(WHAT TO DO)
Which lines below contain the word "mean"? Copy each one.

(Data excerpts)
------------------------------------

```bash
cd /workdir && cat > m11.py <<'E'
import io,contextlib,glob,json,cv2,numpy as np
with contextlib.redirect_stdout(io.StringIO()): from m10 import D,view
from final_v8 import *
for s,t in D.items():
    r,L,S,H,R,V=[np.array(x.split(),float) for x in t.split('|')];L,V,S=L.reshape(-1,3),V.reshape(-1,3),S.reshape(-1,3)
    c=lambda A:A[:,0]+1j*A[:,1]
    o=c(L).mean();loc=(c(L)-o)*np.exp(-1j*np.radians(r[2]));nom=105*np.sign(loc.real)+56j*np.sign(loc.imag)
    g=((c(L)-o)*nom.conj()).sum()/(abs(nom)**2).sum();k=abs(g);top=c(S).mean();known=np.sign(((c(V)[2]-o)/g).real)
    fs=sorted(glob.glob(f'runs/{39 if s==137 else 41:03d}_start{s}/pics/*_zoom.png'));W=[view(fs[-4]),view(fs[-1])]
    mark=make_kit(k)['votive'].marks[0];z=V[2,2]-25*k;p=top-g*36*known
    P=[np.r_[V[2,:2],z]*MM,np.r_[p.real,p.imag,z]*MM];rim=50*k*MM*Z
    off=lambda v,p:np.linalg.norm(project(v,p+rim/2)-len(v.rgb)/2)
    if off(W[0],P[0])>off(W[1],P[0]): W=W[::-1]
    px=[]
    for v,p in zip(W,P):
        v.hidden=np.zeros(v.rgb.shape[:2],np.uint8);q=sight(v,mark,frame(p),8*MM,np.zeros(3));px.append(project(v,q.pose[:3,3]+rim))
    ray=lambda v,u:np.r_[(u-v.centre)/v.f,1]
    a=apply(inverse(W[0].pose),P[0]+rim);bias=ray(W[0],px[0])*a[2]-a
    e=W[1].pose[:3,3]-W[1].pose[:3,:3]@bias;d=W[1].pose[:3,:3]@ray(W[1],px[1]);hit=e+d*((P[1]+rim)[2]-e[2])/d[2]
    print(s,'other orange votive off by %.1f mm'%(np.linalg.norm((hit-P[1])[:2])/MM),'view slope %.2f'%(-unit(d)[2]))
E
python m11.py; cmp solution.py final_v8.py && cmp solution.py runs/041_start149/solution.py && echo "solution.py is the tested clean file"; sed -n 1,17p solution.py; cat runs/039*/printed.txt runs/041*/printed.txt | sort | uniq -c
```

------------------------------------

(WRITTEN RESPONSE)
    o=c(L).mean();loc=(c(L)-o)*np.exp(-1j*np.radians(r[2]));nom=105*np.sign(loc.real)+56j*np.sign(loc.imag)
    g=((c(L)-o)*nom.conj()).sum()/(abs(nom)**2).sum();k=abs(g);top=c(S).mean();known=np.sign(((c(V)[2]-o)/g).real)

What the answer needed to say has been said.